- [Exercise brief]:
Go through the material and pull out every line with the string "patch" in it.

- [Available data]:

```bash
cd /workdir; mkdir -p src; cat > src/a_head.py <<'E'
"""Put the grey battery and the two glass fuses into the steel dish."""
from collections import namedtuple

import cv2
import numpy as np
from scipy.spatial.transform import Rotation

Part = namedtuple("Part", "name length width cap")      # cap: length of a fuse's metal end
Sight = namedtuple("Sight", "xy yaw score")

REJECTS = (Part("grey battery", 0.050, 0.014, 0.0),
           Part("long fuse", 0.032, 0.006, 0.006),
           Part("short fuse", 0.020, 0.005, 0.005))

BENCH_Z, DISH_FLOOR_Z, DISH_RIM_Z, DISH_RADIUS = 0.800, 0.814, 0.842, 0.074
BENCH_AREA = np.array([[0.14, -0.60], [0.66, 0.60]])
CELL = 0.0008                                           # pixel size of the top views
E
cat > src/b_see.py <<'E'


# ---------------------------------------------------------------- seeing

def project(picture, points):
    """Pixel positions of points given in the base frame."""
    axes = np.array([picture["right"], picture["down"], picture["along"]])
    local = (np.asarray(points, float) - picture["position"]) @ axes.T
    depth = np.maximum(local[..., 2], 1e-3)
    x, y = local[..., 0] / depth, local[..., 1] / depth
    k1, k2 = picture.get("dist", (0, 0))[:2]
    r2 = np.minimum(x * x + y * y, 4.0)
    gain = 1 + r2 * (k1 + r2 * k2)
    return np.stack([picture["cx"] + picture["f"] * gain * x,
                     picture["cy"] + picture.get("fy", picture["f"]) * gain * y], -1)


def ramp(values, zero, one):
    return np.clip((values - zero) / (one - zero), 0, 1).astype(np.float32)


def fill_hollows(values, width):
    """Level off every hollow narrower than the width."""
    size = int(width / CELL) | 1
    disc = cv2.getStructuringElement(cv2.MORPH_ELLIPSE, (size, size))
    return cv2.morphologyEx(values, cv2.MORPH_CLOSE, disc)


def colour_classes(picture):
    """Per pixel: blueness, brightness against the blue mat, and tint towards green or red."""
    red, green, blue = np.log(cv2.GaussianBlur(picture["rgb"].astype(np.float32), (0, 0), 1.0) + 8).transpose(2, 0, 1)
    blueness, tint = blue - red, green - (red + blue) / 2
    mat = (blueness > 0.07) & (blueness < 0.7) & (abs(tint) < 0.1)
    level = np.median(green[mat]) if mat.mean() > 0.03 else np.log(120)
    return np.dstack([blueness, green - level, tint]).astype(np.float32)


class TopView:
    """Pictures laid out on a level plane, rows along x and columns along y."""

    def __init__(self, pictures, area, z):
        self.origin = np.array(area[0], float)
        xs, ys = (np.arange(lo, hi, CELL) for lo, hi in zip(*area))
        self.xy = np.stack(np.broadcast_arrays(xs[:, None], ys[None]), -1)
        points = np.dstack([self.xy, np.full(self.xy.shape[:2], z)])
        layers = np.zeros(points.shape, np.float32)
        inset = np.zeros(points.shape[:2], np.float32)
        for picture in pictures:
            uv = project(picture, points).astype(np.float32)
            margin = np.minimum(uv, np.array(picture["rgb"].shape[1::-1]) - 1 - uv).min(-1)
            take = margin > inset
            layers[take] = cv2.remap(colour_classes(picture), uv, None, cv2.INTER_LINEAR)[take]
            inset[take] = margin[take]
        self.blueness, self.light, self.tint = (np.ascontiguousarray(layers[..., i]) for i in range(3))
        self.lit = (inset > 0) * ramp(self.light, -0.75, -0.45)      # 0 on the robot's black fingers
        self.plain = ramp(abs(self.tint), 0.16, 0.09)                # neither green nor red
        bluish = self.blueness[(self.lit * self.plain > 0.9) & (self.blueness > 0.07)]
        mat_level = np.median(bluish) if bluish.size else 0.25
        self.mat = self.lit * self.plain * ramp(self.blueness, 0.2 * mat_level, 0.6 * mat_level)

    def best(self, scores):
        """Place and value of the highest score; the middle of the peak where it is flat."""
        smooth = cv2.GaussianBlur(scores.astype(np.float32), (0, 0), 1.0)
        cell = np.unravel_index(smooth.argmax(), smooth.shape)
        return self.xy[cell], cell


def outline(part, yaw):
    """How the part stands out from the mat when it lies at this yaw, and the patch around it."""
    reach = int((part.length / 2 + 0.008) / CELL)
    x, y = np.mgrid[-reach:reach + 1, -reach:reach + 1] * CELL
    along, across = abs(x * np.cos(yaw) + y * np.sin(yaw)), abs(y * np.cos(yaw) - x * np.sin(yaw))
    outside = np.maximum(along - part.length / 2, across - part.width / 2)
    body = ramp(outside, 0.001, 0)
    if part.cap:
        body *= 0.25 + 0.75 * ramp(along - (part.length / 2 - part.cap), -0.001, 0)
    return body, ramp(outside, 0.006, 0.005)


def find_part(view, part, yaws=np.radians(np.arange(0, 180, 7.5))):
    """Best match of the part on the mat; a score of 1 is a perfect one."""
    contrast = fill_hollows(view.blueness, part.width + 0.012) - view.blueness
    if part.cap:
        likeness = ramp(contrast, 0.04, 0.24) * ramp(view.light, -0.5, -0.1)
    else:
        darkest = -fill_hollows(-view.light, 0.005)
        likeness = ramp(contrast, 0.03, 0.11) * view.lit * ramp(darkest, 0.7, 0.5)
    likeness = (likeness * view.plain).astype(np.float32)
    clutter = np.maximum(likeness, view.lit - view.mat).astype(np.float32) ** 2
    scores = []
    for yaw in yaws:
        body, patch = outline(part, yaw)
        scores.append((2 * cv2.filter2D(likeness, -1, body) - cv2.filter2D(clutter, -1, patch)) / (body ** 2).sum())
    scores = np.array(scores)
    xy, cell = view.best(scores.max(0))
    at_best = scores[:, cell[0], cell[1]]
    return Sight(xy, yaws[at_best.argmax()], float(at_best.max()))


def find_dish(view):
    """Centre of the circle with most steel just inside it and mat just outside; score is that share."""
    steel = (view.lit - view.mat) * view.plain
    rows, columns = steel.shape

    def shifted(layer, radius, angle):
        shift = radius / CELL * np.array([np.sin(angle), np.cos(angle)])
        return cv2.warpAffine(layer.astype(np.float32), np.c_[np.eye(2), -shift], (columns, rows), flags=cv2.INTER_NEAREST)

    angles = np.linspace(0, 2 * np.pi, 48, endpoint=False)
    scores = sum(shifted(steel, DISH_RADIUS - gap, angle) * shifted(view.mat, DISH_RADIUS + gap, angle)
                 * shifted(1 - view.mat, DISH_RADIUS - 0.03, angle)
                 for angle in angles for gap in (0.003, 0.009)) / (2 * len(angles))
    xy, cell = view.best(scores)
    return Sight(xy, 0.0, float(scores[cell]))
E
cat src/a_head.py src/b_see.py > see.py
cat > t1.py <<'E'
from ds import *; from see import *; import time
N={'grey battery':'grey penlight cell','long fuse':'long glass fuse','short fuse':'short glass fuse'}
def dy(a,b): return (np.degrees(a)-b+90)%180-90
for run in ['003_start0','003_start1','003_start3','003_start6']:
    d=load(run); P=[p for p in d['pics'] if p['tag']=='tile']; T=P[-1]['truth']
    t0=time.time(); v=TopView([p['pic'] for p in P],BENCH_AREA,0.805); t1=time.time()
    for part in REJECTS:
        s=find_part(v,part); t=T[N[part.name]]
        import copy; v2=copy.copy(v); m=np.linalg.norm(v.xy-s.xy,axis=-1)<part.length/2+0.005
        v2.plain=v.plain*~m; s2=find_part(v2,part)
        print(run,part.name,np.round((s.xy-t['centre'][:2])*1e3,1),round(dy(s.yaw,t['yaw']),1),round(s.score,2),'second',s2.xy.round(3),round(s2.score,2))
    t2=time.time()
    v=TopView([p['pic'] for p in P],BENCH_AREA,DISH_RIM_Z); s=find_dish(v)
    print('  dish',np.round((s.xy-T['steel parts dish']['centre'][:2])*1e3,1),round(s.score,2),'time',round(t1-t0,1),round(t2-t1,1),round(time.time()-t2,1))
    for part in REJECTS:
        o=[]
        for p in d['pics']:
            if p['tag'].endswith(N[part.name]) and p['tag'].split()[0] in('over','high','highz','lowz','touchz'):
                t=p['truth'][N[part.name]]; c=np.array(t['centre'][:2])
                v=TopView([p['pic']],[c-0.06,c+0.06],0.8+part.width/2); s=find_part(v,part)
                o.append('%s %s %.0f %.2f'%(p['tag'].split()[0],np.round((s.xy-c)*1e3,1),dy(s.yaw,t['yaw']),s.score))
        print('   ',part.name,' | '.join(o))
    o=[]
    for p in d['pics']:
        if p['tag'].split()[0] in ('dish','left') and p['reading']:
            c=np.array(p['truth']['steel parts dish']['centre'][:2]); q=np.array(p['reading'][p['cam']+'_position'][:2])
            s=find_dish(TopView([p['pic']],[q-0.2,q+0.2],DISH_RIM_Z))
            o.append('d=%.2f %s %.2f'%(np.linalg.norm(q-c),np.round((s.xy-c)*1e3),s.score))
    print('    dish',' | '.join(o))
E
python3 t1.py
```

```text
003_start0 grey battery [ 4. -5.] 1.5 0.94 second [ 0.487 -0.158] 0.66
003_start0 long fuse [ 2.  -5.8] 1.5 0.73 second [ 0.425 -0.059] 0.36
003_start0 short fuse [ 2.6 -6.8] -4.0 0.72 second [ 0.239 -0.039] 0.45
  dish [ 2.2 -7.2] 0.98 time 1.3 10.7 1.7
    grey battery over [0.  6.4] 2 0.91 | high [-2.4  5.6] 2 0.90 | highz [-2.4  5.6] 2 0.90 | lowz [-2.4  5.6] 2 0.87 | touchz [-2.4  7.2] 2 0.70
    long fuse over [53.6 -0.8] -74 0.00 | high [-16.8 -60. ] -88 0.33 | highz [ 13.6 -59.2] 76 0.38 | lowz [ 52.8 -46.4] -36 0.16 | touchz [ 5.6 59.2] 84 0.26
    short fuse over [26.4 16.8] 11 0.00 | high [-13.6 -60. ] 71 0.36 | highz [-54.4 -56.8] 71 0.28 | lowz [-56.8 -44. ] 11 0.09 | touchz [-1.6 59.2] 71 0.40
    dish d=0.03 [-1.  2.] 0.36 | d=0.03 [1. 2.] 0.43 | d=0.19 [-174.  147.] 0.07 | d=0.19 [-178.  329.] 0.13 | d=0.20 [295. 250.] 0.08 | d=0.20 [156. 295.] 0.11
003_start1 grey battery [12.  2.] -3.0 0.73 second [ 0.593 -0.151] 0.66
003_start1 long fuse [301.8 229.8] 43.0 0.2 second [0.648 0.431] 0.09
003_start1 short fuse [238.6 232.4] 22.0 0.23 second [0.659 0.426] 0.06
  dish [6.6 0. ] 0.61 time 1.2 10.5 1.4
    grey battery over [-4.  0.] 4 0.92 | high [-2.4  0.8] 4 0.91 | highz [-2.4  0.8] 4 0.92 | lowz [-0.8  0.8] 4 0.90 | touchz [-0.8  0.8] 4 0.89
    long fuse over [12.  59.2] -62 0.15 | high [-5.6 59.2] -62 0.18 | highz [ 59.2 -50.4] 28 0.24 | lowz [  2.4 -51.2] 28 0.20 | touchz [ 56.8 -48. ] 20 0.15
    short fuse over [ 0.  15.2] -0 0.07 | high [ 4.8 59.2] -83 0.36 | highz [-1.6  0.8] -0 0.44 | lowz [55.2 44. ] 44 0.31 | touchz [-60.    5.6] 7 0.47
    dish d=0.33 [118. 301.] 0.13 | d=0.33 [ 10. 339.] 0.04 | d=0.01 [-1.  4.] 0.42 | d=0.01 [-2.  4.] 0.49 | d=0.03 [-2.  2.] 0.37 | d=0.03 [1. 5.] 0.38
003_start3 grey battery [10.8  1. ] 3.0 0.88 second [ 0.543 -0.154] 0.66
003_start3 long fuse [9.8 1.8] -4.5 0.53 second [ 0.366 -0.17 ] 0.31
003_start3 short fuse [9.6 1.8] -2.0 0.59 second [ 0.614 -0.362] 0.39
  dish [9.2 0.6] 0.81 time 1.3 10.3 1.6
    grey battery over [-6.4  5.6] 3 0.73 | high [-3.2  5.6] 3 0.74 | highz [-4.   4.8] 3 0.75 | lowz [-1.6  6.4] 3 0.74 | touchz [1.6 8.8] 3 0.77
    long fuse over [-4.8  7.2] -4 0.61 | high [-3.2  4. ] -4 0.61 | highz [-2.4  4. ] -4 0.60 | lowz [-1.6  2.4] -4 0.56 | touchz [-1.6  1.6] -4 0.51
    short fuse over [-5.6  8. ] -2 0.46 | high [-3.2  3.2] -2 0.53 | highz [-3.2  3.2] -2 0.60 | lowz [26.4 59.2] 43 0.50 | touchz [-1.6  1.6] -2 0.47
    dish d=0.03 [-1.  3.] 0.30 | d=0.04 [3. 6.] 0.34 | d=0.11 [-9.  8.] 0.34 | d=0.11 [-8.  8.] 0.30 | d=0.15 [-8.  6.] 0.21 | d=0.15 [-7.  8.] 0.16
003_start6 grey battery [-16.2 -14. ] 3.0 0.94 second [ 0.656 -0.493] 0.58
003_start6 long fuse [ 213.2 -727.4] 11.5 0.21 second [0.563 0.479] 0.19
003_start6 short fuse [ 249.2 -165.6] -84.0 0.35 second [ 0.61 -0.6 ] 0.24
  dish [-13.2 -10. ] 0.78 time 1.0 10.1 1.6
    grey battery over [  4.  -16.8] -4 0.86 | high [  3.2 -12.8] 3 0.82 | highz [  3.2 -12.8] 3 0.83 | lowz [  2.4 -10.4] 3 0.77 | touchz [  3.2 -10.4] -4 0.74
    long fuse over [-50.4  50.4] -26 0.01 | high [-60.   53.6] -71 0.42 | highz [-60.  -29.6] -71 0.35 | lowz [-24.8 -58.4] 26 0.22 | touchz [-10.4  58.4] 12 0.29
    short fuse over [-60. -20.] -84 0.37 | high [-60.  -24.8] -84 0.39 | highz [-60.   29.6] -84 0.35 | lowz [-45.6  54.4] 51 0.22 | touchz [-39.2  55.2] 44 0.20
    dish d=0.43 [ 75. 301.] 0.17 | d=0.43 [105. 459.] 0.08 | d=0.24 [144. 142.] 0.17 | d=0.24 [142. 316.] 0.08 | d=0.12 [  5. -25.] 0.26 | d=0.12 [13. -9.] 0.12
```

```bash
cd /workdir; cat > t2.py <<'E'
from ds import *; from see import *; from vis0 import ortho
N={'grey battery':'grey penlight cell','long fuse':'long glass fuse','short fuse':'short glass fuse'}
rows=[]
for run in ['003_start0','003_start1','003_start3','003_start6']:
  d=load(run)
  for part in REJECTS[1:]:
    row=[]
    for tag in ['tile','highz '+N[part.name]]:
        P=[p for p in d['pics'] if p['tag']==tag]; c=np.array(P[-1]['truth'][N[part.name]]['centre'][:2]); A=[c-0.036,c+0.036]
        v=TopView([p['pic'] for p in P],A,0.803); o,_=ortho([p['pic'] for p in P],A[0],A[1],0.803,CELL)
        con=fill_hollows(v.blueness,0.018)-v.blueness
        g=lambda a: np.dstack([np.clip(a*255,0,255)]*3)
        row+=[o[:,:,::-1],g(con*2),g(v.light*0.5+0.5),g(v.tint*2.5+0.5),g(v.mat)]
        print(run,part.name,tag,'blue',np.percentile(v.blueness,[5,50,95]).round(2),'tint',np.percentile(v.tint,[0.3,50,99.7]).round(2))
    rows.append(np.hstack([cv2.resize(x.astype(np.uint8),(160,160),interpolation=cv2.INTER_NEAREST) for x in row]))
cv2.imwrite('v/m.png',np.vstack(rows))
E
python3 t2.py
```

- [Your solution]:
    """How the part stands out from the mat when it lies at this yaw, and the patch around it."""
        body, patch = outline(part, yaw)
        scores.append((2 * cv2.filter2D(likeness, -1, body) - cv2.filter2D(clutter, -1, patch)) / (body ** 2).sum())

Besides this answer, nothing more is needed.